While health data can be used to benefit humanity on a continental, or even global scale, it can also be individually beneficial. Mapping the human genome is easier and more accessible than ever before, and it gives a person incredible insight into their own health (Forbes, 2017). It can answer questions like what kinds of things are they sensitive to, or do they have any predispositions for diseases or disorders?

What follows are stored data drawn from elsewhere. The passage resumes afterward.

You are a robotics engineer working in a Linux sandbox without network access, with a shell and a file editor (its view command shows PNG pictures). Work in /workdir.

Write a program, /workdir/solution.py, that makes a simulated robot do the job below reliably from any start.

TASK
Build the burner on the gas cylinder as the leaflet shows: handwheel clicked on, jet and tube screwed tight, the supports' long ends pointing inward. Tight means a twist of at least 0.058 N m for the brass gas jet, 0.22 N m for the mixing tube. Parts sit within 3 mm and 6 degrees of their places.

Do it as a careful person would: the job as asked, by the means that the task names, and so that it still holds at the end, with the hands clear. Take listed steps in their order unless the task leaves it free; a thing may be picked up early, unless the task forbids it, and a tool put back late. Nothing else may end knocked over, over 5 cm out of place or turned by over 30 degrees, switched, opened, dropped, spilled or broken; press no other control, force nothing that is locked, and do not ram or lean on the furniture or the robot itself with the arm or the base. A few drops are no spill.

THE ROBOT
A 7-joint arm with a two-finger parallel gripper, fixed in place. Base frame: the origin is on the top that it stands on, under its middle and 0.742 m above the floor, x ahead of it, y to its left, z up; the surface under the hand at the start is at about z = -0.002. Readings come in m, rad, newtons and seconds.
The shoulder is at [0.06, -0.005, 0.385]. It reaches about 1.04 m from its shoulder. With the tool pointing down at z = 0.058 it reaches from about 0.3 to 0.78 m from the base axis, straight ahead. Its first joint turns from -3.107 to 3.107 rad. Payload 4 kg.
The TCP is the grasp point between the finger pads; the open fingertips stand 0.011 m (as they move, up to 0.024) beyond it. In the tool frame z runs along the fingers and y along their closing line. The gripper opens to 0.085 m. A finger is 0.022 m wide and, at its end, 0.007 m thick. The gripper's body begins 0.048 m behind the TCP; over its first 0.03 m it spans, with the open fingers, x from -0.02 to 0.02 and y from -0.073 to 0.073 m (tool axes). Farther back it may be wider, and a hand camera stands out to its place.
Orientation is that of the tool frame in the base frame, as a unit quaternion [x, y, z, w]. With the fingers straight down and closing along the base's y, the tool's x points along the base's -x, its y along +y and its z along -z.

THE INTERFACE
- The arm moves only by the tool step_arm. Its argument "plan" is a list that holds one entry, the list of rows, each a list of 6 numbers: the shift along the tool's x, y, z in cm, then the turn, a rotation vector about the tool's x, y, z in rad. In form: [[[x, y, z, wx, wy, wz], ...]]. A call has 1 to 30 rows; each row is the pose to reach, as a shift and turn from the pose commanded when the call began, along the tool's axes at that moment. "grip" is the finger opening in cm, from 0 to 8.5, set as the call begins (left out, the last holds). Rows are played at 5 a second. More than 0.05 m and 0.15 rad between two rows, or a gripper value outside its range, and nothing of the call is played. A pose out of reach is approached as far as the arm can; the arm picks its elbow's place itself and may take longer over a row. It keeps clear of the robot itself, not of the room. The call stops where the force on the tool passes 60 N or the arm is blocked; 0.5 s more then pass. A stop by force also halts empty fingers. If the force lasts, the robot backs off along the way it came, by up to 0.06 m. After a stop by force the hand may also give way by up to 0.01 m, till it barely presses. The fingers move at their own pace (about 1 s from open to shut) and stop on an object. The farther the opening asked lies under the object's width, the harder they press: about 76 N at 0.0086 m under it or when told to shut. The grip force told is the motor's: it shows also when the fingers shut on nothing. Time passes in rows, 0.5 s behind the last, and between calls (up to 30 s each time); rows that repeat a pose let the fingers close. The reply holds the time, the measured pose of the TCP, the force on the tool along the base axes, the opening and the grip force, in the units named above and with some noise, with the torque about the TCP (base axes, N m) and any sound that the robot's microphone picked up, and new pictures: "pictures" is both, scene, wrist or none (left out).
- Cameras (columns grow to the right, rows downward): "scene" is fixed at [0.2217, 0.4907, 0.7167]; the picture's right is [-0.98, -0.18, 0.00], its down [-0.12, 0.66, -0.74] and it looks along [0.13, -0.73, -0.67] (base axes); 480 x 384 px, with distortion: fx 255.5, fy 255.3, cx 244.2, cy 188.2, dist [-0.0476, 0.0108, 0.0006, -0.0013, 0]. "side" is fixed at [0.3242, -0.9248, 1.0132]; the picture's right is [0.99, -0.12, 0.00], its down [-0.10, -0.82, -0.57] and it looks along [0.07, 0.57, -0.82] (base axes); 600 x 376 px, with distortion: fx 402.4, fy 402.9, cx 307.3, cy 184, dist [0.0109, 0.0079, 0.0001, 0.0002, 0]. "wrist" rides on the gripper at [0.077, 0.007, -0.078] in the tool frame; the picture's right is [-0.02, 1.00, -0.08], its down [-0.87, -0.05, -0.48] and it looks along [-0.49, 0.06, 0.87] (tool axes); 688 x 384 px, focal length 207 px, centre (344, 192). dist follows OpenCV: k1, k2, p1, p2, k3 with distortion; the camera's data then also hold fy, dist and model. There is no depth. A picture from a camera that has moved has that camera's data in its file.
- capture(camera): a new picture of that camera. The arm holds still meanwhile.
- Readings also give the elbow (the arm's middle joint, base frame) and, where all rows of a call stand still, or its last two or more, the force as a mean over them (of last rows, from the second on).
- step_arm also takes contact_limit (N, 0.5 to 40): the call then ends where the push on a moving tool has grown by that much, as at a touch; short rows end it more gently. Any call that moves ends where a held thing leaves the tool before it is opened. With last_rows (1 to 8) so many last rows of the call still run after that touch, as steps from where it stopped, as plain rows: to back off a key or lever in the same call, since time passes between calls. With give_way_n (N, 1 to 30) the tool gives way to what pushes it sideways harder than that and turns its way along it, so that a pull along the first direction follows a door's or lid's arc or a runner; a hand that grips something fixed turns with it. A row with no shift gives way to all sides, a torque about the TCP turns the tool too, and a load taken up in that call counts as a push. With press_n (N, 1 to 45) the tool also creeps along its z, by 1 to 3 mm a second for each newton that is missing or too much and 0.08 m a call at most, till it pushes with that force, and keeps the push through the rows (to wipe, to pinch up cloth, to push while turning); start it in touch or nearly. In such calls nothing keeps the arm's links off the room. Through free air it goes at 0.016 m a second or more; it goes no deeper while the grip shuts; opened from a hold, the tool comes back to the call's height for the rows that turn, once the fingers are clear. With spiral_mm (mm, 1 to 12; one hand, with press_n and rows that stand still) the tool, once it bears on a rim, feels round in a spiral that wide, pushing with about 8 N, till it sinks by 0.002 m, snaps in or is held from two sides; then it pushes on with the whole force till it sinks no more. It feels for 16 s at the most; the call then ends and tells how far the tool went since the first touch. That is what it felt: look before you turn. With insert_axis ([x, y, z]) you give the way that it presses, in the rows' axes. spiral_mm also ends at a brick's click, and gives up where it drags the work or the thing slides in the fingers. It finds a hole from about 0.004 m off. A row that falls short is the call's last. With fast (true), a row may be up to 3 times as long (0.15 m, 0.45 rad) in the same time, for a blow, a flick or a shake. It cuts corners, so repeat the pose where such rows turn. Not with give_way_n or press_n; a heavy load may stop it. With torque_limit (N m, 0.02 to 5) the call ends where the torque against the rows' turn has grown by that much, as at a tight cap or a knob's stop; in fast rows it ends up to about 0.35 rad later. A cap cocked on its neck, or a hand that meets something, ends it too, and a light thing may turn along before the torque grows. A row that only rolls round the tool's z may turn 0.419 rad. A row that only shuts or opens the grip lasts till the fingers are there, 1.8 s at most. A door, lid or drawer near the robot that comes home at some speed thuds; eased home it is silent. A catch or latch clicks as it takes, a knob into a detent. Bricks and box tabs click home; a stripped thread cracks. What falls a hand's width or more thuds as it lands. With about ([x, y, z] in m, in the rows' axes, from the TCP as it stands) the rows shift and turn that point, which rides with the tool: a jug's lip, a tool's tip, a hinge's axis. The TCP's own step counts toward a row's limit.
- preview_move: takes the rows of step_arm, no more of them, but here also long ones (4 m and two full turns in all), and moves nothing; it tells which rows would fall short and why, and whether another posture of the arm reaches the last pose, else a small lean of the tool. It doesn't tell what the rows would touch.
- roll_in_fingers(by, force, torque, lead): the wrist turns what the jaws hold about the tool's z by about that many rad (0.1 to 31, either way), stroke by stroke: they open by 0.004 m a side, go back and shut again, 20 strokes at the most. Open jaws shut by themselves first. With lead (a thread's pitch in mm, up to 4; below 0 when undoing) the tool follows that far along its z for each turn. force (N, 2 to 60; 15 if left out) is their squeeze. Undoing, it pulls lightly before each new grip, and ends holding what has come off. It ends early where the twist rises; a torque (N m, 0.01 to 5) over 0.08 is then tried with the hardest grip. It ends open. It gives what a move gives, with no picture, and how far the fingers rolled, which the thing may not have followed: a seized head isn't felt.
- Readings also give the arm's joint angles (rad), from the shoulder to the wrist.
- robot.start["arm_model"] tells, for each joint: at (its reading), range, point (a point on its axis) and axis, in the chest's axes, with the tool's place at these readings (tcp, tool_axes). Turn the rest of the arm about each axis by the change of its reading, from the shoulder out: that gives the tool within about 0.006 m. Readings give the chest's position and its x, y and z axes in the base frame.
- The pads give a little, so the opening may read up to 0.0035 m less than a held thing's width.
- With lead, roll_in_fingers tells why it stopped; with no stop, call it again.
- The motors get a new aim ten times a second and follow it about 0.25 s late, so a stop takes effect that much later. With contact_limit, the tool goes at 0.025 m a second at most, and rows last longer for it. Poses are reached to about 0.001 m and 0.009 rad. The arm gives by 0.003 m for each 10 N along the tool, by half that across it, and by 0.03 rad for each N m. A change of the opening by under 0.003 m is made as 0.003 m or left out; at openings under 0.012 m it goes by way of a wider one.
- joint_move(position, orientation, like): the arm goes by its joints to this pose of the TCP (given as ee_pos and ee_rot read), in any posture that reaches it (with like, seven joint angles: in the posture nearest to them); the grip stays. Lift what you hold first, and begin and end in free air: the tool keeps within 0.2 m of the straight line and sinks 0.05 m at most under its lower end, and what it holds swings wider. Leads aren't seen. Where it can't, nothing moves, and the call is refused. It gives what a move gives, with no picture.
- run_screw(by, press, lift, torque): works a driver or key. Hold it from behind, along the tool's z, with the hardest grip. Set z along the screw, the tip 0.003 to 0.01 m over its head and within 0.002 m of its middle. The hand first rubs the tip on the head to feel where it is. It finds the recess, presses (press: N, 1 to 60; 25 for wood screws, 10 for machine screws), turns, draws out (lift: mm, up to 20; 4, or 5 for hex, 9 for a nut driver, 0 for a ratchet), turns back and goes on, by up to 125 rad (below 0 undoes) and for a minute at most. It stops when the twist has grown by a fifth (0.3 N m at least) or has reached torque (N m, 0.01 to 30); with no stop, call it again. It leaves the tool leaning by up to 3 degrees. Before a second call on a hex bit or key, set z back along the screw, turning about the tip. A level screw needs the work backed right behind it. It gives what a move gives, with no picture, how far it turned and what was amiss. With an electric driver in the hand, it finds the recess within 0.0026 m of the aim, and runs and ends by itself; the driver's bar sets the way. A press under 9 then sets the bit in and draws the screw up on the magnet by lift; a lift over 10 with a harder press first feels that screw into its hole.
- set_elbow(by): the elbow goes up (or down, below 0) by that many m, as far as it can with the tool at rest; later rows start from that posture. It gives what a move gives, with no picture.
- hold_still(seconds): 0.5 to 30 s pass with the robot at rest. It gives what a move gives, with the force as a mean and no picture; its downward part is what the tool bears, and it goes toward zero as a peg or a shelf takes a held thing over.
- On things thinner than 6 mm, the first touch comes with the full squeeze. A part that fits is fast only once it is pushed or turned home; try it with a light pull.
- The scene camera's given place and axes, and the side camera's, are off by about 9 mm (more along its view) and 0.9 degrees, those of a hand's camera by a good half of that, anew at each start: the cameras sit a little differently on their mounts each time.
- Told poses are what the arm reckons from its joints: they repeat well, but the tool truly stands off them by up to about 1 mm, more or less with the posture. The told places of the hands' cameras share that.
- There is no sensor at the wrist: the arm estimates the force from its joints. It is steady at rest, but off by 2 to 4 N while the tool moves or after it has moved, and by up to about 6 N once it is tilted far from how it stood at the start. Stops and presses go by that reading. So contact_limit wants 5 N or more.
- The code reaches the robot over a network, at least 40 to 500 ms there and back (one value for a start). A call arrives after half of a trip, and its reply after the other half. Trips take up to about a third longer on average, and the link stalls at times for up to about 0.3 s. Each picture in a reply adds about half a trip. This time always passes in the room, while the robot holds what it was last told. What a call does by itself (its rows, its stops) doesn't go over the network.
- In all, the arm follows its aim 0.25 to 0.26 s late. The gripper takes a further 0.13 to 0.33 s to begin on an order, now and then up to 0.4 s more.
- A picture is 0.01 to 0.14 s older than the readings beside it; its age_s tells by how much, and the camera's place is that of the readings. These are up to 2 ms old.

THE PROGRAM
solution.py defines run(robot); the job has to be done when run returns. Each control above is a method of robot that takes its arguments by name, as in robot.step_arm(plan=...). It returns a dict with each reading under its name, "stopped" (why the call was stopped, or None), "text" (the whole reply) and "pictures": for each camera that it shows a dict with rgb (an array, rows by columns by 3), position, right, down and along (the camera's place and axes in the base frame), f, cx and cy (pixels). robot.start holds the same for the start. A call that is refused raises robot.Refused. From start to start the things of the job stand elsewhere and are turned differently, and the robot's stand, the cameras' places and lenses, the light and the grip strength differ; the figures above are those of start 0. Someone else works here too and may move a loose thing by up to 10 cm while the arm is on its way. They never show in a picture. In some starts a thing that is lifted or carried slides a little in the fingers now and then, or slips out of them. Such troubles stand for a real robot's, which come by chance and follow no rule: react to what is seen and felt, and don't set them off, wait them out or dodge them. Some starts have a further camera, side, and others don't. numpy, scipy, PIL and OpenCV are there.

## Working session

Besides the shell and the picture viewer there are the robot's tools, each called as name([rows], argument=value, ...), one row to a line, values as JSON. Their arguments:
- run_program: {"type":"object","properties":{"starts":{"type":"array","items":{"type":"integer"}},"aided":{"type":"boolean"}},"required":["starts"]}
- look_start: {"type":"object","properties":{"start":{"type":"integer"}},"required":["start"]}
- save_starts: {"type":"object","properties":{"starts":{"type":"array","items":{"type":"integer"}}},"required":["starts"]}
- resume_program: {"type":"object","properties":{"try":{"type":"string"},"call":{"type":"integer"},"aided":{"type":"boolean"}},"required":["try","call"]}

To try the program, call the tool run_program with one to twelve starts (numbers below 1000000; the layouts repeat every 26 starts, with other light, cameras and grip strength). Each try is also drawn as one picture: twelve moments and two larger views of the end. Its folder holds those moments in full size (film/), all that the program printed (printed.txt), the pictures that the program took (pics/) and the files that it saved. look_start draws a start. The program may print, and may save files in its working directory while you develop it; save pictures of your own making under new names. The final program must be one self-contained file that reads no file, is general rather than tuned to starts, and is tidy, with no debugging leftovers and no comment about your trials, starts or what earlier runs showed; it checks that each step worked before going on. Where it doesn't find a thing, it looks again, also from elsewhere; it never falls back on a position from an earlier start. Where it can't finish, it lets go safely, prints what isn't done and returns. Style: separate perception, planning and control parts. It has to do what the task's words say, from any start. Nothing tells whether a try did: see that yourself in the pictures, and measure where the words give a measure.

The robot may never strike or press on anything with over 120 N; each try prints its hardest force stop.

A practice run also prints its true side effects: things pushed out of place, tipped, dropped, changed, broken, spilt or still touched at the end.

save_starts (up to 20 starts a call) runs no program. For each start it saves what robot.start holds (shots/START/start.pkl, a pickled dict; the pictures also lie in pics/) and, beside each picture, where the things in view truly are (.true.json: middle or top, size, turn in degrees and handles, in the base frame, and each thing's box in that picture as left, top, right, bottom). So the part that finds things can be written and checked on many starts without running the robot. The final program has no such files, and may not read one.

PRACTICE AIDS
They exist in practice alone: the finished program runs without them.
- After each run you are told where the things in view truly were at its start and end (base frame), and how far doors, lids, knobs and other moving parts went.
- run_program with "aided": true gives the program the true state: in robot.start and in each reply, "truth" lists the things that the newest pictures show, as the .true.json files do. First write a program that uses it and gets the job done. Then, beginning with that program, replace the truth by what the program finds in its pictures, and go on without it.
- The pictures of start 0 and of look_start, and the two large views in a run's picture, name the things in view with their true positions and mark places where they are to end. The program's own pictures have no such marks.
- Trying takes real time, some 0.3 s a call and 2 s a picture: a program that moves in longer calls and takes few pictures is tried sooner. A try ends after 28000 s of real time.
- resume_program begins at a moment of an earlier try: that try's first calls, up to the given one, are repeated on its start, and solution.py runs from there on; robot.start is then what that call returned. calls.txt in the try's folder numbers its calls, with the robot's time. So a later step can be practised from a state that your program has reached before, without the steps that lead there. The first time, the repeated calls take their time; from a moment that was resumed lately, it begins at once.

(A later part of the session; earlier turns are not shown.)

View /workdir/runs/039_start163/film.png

Some healthcare companies are creating devices that help patients with a preexisting condition track their health and monitor their disease. Companies like Senseonics and Telcare have created devices to help diabetics track blood glucose levels. Other companies like iRhythm and AliveCor have created stick on chest monitors and phone cases respectively, that monitor heart rates (McCandless, 2017).
People with and without illness can benefit from wearable tech that tracks fitness. Insurance companies offer incentives to people who reach a set number of steps per day (Betzner, 2015). People trying to lose weight are able to track their diet and exercise with health apps and wearables like the FitBit. Athletes training for competitions can track performance and tailor workouts to the needs and abilities of their bodies. The personal and global gains from health data can truly be world changing.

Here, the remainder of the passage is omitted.